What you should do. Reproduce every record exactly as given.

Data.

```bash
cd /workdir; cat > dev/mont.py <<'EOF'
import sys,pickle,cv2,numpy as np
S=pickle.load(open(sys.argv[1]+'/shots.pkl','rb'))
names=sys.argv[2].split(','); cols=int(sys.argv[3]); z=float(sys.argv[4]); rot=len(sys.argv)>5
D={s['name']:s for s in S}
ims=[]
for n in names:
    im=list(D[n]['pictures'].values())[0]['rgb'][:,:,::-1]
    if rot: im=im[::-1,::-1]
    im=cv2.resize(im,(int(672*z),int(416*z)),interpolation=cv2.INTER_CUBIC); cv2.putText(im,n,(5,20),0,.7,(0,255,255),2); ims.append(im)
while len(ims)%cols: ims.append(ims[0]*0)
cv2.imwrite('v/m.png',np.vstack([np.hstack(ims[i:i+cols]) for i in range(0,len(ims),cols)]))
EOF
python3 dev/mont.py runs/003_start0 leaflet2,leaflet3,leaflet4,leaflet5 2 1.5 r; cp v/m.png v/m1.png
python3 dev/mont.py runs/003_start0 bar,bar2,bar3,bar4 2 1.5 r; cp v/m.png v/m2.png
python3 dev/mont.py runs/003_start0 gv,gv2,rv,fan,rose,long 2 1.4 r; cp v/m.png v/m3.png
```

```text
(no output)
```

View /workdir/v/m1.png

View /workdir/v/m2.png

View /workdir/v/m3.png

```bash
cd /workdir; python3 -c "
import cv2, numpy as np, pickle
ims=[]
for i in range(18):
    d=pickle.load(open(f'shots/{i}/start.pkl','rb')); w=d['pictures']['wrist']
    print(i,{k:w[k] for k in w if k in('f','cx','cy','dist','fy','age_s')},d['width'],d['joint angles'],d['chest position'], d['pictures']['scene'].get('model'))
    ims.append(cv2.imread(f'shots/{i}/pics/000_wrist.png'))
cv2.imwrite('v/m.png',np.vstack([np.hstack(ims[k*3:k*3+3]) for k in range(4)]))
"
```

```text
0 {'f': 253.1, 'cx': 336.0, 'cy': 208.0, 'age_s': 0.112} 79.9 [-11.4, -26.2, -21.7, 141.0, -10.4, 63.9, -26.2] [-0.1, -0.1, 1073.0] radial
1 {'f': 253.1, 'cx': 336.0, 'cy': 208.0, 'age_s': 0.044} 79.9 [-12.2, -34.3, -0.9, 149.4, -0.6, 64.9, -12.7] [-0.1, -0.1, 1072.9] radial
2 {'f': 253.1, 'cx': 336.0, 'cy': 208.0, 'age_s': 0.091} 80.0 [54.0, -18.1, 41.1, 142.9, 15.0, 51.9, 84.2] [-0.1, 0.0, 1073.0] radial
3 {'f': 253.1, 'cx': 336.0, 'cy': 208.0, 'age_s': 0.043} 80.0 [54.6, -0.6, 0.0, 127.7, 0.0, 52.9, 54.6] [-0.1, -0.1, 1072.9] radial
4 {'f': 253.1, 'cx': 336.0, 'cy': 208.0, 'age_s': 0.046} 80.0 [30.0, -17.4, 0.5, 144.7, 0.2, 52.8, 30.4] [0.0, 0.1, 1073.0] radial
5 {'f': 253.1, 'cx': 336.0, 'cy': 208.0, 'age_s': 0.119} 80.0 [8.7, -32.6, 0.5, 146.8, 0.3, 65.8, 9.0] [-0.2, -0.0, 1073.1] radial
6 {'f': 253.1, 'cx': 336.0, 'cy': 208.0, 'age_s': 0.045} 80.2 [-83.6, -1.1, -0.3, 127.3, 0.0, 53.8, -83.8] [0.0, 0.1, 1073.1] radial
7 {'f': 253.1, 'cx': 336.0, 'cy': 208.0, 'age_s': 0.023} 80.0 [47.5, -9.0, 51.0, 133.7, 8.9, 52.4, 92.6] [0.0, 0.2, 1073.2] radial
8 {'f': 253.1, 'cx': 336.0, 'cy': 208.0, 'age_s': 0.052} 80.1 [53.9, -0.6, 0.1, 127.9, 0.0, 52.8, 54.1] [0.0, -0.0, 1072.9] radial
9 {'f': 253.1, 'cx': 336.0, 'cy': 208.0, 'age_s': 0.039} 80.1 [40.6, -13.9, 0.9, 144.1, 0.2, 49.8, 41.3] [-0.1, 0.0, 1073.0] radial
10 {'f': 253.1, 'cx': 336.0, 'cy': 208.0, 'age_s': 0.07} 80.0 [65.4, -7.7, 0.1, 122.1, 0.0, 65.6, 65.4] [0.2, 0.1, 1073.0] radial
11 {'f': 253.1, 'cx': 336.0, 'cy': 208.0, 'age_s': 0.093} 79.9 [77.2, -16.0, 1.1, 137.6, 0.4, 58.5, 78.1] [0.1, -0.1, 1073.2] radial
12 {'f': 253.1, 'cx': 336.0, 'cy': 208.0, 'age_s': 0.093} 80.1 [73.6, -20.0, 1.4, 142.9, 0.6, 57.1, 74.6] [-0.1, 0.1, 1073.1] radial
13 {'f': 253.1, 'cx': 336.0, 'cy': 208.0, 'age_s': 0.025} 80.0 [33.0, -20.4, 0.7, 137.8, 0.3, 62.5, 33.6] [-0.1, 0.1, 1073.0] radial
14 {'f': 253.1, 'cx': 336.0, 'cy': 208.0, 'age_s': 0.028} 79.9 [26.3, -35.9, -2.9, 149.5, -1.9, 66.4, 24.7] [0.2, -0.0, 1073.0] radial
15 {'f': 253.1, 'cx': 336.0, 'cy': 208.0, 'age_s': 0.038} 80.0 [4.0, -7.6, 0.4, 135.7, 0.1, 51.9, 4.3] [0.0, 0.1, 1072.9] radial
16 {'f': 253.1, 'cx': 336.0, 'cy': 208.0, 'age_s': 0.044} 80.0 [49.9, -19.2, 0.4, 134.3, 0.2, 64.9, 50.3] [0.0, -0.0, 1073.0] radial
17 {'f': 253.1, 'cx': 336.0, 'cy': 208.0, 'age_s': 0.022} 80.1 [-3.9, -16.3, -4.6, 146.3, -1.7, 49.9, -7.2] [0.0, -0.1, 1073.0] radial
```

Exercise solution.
```bash
cd /workdir; cat > dev/mont.py <<'EOF'
import sys,pickle,cv2,numpy as np
S=pickle.load(open(sys.argv[1]+'/shots.pkl','rb'))
names=sys.argv[2].split(','); cols=int(sys.argv[3]); z=float(sys.argv[4]); rot=len(sys.argv)>5
D={s['name']:s for s in S}
ims=[]
for n in names:
    im=list(D[n]['pictures'].values())[0]['rgb'][:,:,::-1]
    if rot: im=im[::-1,::-1]
    im=cv2.resize(im,(int(672*z),int(416*z)),interpolation=cv2.INTER_CUBIC); cv2.putText(im,n,(5,20),0,.7,(0,255,255),2); ims.append(im)
while len(ims)%cols: ims.append(ims[0]*0)
cv2.imwrite('v/m.png',np.vstack([np.hstack(ims[i:i+cols]) for i in range(0,len(ims),cols)]))
EOF
python3 dev/mont.py runs/003_start0 leaflet2,leaflet3,leaflet4,leaflet5 2 1.5 r; cp v/m.png v/m1.png
python3 dev/mont.py runs/003_start0 bar,bar2,bar3,bar4 2 1.5 r; cp v/m.png v/m2.png
python3 dev/mont.py runs/003_start0 gv,gv2,rv,fan,rose,long 2 1.4 r; cp v/m.png v/m3.png
```

```text
(no output)
```

View /workdir/v/m1.png

View /workdir/v/m2.png

View /workdir/v/m3.png

```bash
cd /workdir; python3 -c "
import cv2, numpy as np, pickle
ims=[]
for i in range(18):
    d=pickle.load(open(f'shots/{i}/start.pkl','rb')); w=d['pictures']['wrist']
    print(i,{k:w[k] for k in w if k in('f','cx','cy','dist','fy','age_s')},d['width'],d['joint angles'],d['chest position'], d['pictures']['scene'].get('model'))
    ims.append(cv2.imread(f'shots/{i}/pics/000_wrist.png'))
cv2.imwrite('v/m.png',np.vstack([np.hstack(ims[k*3:k*3+3]) for k in range(4)]))
"
```

```text
0 {'f': 253.1, 'cx': 336.0, 'cy': 208.0, 'age_s': 0.112} 79.9 [-11.4, -26.2, -21.7, 141.0, -10.4, 63.9, -26.2] [-0.1, -0.1, 1073.0] radial
1 {'f': 253.1, 'cx': 336.0, 'cy': 208.0, 'age_s': 0.044} 79.9 [-12.2, -34.3, -0.9, 149.4, -0.6, 64.9, -12.7] [-0.1, -0.1, 1072.9] radial
2 {'f': 253.1, 'cx': 336.0, 'cy': 208.0, 'age_s': 0.091} 80.0 [54.0, -18.1, 41.1, 142.9, 15.0, 51.9, 84.2] [-0.1, 0.0, 1073.0] radial
3 {'f': 253.1, 'cx': 336.0, 'cy': 208.0, 'age_s': 0.043} 80.0 [54.6, -0.6, 0.0, 127.7, 0.0, 52.9, 54.6] [-0.1, -0.1, 1072.9] radial
4 {'f': 253.1, 'cx': 336.0, 'cy': 208.0, 'age_s': 0.046} 80.0 [30.0, -17.4, 0.5, 144.7, 0.2, 52.8, 30.4] [0.0, 0.1, 1073.0] radial
5 {'f': 253.1, 'cx': 336.0, 'cy': 208.0, 'age_s': 0.119} 80.0 [8.7, -32.6, 0.5, 146.8, 0.3, 65.8, 9.0] [-0.2, -0.0, 1073.1] radial
6 {'f': 253.1, 'cx': 336.0, 'cy': 208.0, 'age_s': 0.045} 80.2 [-83.6, -1.1, -0.3, 127.3, 0.0, 53.8, -83.8] [0.0, 0.1, 1073.1] radial
7 {'f': 253.1, 'cx': 336.0, 'cy': 208.0, 'age_s': 0.023} 80.0 [47.5, -9.0, 51.0, 133.7, 8.9, 52.4, 92.6] [0.0, 0.2, 1073.2] radial
8 {'f': 253.1, 'cx': 336.0, 'cy': 208.0, 'age_s': 0.052} 80.1 [53.9, -0.6, 0.1, 127.9, 0.0, 52.8, 54.1] [0.0, -0.0, 1072.9] radial
9 {'f': 253.1, 'cx': 336.0, 'cy': 208.0, 'age_s': 0.039} 80.1 [40.6, -13.9, 0.9, 144.1, 0.2, 49.8, 41.3] [-0.1, 0.0, 1073.0] radial
10 {'f': 253.1, 'cx': 336.0, 'cy': 208.0, 'age_s': 0.07} 80.0 [65.4, -7.7, 0.1, 122.1, 0.0, 65.6, 65.4] [0.2, 0.1, 1073.0] radial
11 {'f': 253.1, 'cx': 336.0, 'cy': 208.0, 'age_s': 0.093} 79.9 [77.2, -16.0, 1.1, 137.6, 0.4, 58.5, 78.1] [0.1, -0.1, 1073.2] radial
12 {'f': 253.1, 'cx': 336.0, 'cy': 208.0, 'age_s': 0.093} 80.1 [73.6, -20.0, 1.4, 142.9, 0.6, 57.1, 74.6] [-0.1, 0.1, 1073.1] radial
13 {'f': 253.1, 'cx': 336.0, 'cy': 208.0, 'age_s': 0.025} 80.0 [33.0, -20.4, 0.7, 137.8, 0.3, 62.5, 33.6] [-0.1, 0.1, 1073.0] radial
14 {'f': 253.1, 'cx': 336.0, 'cy': 208.0, 'age_s': 0.028} 79.9 [26.3, -35.9, -2.9, 149.5, -1.9, 66.4, 24.7] [0.2, -0.0, 1073.0] radial
15 {'f': 253.1, 'cx': 336.0, 'cy': 208.0, 'age_s': 0.038} 80.0 [4.0, -7.6, 0.4, 135.7, 0.1, 51.9, 4.3] [0.0, 0.1, 1072.9] radial
16 {'f': 253.1, 'cx': 336.0, 'cy': 208.0, 'age_s': 0.044} 80.0 [49.9, -19.2, 0.4, 134.3, 0.2, 64.9, 50.3] [0.0, -0.0, 1073.0] radial
17 {'f': 253.1, 'cx': 336.0, 'cy': 208.0, 'age_s': 0.022} 80.1 [-3.9, -16.3, -4.6, 146.3, -1.7, 49.9, -7.2] [0.0, -0.1, 1073.0] radial
```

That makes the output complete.